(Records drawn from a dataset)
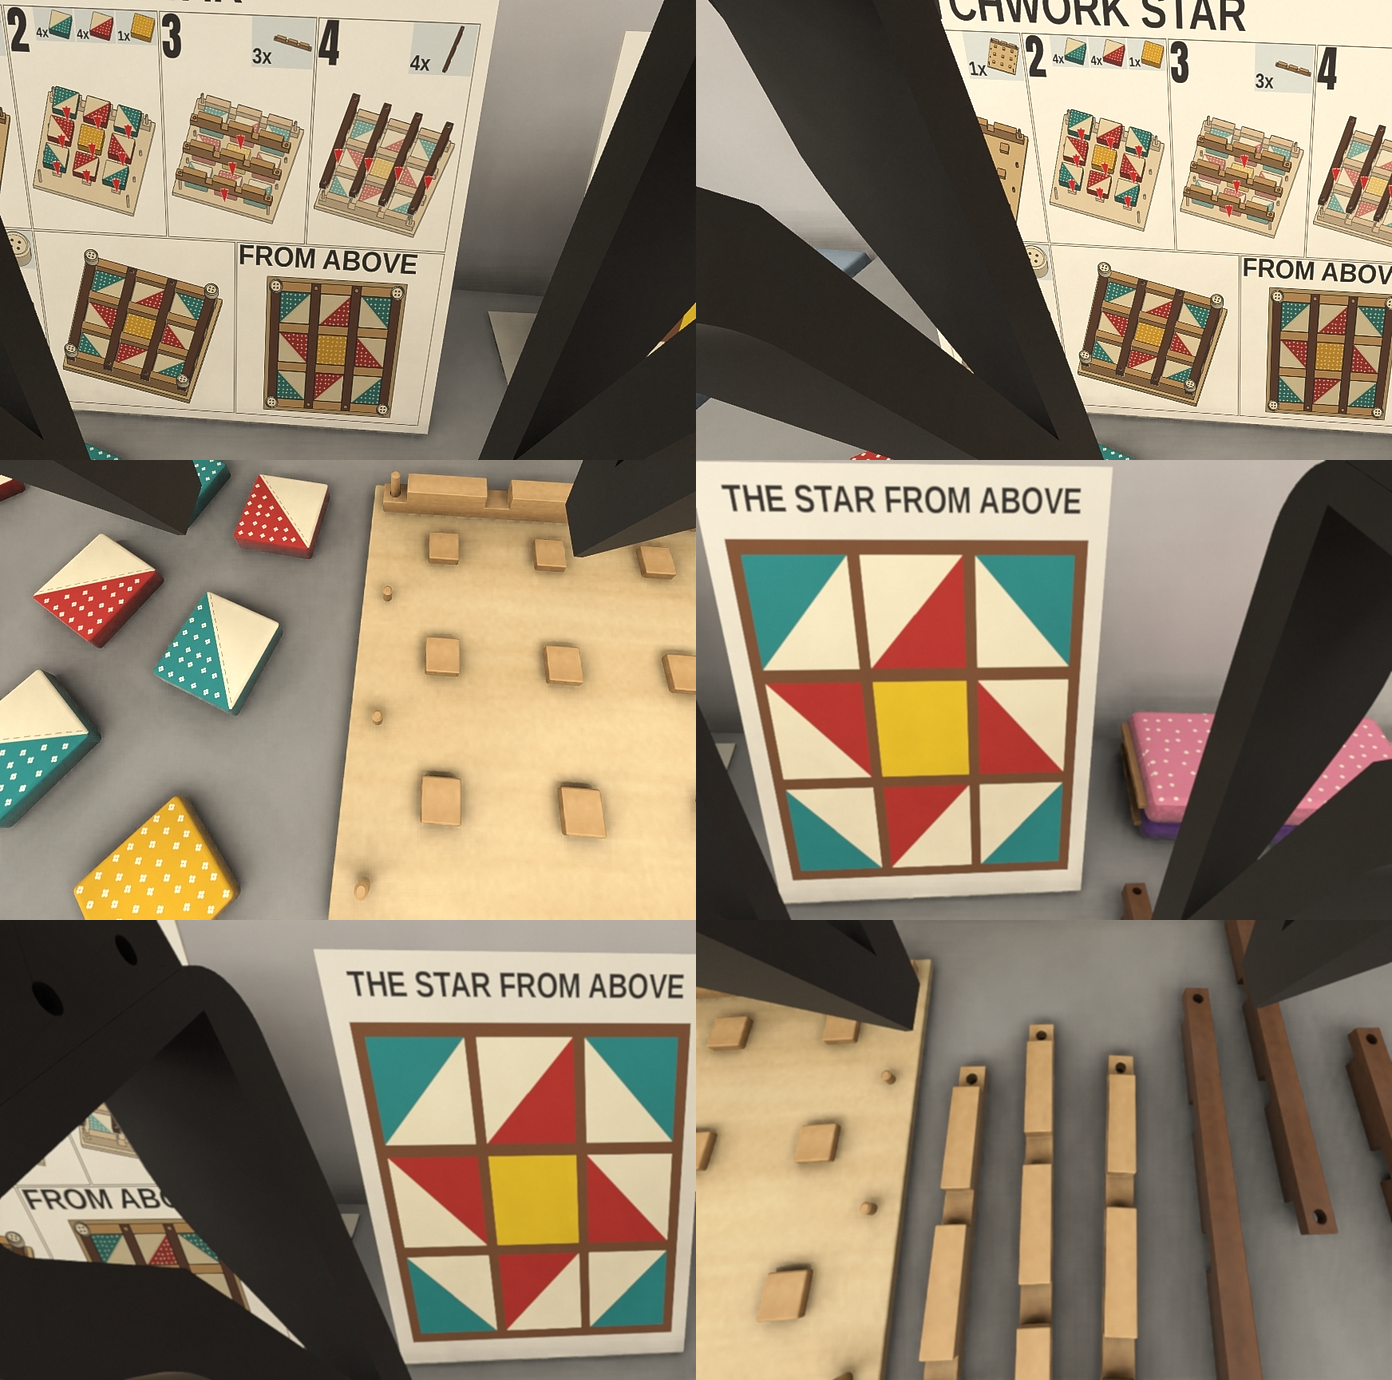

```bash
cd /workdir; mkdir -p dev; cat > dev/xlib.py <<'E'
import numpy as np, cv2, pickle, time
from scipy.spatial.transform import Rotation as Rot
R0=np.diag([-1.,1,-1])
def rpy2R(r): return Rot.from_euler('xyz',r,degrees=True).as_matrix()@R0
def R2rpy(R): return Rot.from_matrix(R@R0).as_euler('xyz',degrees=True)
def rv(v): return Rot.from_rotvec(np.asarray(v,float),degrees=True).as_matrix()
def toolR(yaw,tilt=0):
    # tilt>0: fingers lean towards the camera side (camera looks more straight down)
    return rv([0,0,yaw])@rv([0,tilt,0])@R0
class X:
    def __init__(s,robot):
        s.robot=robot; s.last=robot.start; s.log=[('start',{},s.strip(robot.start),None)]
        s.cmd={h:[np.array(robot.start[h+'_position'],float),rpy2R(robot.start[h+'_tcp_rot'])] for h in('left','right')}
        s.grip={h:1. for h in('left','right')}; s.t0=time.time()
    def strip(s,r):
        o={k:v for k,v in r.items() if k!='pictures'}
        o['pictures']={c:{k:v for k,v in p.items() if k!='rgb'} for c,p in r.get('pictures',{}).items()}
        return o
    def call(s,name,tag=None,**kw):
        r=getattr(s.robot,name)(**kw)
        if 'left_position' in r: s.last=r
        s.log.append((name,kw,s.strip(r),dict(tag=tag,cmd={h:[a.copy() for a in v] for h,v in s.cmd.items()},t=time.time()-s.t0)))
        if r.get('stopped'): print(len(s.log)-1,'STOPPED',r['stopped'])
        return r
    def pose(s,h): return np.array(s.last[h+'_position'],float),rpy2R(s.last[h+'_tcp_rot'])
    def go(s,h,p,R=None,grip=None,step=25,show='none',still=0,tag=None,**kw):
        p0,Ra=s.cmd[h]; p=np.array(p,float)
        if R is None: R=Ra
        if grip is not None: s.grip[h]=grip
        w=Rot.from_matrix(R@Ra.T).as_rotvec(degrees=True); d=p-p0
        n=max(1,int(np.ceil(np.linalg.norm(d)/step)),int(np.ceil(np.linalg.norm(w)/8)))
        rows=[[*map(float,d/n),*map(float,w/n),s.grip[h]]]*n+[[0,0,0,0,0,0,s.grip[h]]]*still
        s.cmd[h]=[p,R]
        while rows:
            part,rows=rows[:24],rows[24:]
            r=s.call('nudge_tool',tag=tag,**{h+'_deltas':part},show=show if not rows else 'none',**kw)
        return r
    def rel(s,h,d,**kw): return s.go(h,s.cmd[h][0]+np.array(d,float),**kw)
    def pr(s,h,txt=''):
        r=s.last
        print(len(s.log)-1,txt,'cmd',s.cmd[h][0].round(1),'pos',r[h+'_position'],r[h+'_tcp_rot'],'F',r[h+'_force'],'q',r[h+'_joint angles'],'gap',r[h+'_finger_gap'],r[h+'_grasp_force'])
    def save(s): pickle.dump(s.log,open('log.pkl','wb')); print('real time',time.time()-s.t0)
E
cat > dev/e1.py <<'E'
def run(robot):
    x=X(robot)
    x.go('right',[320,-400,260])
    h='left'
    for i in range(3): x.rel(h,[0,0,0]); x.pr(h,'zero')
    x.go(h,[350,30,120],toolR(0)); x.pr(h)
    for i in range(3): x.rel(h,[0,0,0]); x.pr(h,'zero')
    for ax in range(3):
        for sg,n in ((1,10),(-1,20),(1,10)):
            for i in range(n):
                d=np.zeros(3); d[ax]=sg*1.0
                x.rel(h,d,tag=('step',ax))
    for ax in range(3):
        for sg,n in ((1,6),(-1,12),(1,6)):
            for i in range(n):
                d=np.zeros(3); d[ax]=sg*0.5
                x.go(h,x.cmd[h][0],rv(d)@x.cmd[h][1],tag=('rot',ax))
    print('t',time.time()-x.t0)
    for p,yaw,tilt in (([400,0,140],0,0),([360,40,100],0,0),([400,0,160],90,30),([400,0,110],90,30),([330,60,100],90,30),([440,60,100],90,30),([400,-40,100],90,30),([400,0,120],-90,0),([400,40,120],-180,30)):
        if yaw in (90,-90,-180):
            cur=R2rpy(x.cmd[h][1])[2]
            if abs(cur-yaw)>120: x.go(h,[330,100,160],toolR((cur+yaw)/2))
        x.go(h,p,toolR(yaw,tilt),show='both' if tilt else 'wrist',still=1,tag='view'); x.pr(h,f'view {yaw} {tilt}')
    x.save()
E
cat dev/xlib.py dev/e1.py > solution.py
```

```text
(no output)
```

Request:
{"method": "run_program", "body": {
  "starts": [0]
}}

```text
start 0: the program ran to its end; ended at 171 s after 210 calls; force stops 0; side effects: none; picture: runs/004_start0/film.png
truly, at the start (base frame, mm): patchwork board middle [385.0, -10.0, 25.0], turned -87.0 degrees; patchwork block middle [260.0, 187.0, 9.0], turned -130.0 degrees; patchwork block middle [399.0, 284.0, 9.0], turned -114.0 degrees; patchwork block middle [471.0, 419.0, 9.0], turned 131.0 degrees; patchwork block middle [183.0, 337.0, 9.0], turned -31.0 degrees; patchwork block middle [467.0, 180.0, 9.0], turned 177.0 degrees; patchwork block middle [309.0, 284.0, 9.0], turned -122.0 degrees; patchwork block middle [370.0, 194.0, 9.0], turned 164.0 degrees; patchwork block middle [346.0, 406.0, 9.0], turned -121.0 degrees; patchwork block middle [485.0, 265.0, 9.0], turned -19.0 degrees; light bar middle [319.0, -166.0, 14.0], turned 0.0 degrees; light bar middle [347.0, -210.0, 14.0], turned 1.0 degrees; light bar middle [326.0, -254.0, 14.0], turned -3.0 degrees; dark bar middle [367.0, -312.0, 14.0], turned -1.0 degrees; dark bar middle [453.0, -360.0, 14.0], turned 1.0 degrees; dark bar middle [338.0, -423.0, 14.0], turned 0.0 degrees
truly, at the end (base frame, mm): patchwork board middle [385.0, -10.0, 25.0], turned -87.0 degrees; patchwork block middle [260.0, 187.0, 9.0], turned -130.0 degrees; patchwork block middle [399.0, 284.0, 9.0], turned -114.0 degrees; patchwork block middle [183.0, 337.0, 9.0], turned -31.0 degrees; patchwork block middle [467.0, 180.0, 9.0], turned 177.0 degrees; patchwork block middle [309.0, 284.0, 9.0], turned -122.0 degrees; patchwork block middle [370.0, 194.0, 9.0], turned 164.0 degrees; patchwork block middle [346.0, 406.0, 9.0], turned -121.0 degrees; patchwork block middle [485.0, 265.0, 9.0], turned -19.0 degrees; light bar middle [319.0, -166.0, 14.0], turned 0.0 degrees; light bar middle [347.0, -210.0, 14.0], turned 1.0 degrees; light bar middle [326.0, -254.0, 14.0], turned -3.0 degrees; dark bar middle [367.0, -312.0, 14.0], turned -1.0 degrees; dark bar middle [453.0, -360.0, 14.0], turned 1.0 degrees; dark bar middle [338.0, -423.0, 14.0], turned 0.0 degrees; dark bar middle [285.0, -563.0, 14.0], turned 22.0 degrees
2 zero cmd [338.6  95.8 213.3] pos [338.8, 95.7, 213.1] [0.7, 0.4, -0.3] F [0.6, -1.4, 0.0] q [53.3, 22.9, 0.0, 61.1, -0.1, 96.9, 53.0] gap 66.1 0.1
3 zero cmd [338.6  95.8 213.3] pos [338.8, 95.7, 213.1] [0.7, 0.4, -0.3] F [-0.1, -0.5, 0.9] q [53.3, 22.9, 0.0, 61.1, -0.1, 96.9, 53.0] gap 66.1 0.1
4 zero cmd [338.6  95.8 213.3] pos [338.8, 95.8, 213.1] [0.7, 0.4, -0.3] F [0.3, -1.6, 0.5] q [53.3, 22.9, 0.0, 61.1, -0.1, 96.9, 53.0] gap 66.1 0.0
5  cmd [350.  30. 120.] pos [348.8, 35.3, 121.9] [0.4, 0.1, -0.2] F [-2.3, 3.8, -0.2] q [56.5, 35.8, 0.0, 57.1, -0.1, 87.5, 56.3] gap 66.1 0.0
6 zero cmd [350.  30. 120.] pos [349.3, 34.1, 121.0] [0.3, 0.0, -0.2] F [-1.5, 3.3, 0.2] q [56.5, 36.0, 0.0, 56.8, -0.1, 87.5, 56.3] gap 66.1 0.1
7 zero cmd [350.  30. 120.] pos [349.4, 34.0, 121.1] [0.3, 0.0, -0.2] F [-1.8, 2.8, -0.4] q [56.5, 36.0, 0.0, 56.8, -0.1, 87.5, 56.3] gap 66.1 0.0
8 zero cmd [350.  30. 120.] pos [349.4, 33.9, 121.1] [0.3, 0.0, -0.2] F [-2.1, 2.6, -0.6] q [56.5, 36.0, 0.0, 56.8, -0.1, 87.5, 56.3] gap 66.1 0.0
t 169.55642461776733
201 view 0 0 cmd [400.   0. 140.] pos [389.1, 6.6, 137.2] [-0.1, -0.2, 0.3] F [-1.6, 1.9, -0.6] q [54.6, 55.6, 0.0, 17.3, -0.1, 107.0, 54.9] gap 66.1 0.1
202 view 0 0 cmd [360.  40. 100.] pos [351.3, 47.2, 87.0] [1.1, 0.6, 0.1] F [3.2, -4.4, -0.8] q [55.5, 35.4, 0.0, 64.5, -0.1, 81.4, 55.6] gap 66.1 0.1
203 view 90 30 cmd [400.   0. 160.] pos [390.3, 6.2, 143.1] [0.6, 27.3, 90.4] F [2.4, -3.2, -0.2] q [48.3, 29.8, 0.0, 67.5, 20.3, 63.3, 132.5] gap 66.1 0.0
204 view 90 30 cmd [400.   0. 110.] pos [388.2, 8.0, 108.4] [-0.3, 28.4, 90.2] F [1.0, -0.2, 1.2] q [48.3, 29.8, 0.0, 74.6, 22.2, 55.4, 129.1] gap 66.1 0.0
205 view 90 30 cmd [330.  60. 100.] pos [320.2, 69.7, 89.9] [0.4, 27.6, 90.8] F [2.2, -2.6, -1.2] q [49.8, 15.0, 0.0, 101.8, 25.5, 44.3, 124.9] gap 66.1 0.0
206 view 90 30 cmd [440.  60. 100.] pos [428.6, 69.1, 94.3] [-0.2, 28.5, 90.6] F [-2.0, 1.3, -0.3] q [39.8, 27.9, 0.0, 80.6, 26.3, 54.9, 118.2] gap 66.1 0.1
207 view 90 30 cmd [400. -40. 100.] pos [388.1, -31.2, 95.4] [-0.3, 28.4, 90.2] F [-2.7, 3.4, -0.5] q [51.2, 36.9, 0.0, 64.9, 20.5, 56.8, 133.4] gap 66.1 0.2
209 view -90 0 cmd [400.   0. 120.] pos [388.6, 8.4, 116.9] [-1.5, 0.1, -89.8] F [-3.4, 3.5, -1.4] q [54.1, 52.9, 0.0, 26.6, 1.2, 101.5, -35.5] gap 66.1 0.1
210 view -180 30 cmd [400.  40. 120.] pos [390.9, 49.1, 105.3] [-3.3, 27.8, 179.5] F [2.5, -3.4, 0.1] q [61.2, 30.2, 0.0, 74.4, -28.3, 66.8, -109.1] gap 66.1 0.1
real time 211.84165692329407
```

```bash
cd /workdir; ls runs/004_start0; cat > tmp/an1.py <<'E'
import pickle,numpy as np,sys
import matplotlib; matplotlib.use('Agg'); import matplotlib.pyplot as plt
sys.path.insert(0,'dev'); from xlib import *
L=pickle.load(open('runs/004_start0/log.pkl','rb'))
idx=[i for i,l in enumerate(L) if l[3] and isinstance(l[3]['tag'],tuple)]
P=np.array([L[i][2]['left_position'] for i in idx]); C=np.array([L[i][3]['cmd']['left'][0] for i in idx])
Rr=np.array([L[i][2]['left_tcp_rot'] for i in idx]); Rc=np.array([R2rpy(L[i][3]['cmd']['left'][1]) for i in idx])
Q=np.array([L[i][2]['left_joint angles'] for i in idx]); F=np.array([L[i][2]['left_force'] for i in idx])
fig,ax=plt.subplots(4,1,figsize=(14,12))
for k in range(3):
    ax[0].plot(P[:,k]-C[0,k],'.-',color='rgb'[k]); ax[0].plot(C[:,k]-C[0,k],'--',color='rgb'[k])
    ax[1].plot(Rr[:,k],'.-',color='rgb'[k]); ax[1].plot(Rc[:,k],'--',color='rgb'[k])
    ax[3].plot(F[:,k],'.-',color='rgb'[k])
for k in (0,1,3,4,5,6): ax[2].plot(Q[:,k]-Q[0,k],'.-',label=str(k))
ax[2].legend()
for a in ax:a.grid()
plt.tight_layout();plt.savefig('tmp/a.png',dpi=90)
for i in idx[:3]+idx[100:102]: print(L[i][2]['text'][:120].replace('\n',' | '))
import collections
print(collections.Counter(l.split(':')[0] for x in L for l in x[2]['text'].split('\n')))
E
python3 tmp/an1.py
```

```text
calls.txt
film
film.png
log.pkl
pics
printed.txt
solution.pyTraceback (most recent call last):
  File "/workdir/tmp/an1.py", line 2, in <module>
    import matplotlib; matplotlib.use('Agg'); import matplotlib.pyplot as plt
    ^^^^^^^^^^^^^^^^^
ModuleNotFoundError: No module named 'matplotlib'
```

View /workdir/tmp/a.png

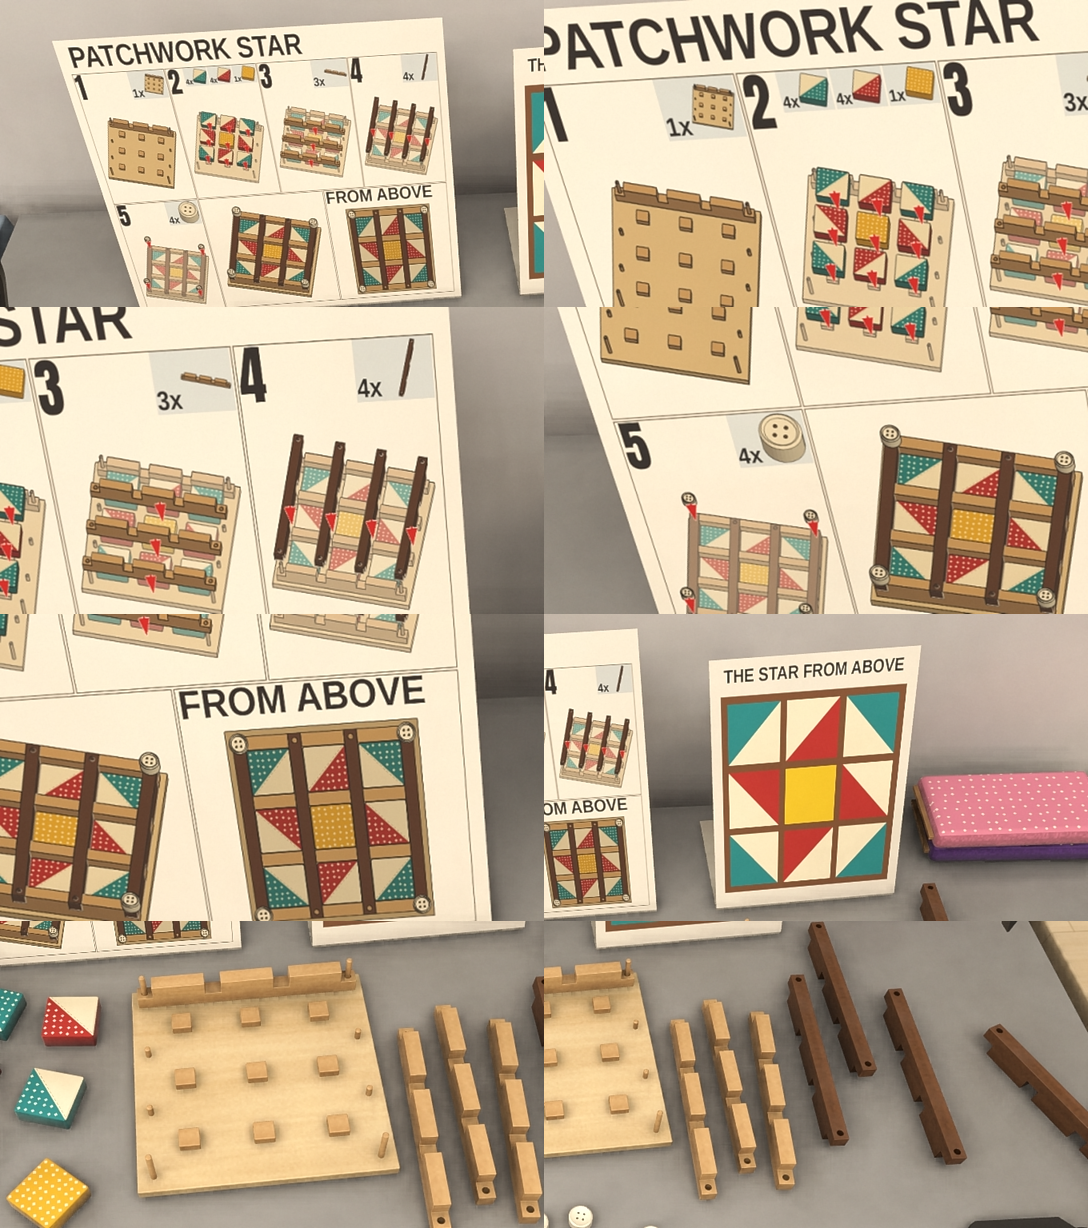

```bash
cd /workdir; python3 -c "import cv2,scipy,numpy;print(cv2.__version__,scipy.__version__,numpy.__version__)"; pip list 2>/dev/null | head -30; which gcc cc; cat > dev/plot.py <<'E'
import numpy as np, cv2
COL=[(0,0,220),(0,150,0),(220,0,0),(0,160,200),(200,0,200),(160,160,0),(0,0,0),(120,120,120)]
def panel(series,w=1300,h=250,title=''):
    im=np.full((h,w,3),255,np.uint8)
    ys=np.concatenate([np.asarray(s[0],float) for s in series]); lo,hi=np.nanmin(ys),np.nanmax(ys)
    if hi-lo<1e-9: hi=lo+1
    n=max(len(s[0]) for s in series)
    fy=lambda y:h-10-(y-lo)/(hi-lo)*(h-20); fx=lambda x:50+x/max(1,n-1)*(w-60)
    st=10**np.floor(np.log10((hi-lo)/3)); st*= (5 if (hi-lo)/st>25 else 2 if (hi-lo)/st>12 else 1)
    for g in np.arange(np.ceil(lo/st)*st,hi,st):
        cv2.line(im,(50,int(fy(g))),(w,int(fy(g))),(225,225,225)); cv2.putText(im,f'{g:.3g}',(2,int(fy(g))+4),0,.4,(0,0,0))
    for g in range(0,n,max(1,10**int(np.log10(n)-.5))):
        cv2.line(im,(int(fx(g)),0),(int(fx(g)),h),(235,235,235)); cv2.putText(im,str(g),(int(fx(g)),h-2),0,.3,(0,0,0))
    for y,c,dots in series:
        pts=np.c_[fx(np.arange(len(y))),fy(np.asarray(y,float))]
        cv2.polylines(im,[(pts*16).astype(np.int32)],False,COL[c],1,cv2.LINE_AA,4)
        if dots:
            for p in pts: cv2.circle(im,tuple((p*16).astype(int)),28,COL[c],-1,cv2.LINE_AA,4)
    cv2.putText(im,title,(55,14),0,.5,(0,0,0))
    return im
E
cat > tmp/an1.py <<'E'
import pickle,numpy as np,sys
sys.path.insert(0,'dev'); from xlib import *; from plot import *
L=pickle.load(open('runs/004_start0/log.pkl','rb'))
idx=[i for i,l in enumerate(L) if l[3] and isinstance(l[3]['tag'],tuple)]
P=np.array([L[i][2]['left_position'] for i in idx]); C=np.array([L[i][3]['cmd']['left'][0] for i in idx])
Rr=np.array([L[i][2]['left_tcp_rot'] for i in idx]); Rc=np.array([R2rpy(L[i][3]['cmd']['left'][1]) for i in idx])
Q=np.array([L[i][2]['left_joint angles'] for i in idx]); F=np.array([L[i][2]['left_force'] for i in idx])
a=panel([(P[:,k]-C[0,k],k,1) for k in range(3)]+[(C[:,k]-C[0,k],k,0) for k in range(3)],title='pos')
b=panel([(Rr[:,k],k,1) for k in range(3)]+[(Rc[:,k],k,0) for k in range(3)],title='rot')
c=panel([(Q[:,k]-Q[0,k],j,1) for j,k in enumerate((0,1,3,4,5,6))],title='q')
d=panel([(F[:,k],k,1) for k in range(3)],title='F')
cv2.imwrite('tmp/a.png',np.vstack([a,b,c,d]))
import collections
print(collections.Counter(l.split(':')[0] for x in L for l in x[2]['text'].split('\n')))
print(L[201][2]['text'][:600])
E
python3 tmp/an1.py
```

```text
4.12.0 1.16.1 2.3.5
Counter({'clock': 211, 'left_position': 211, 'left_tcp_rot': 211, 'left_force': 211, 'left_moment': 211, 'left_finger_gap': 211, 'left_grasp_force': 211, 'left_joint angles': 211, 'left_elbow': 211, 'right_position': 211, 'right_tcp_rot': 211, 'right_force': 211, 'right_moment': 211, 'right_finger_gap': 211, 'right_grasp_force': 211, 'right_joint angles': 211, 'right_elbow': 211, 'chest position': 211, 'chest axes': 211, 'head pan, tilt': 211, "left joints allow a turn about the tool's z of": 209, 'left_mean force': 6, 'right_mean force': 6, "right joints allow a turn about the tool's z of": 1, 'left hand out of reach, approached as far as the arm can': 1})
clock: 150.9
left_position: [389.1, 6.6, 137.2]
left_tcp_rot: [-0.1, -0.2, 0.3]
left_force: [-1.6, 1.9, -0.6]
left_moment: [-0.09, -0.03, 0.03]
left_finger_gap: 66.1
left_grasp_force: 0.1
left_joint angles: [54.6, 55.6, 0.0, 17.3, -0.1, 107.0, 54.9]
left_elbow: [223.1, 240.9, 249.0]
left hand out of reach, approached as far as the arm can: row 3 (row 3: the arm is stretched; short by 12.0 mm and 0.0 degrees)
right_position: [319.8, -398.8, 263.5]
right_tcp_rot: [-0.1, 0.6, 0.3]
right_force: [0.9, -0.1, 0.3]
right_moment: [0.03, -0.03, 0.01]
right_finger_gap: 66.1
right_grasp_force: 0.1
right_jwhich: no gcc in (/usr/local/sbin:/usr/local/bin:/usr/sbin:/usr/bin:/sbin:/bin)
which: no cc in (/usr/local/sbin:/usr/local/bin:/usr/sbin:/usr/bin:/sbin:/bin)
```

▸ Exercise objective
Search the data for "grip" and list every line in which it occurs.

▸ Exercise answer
        s.grip={h:1. for h in('left','right')}; s.t0=time.time()
    def go(s,h,p,R=None,grip=None,step=25,show='none',still=0,tag=None,**kw):
        if grip is not None: s.grip[h]=grip
        rows=[[*map(float,d/n),*map(float,w/n),s.grip[h]]]*n+[[0,0,0,0,0,0,s.grip[h]]]*still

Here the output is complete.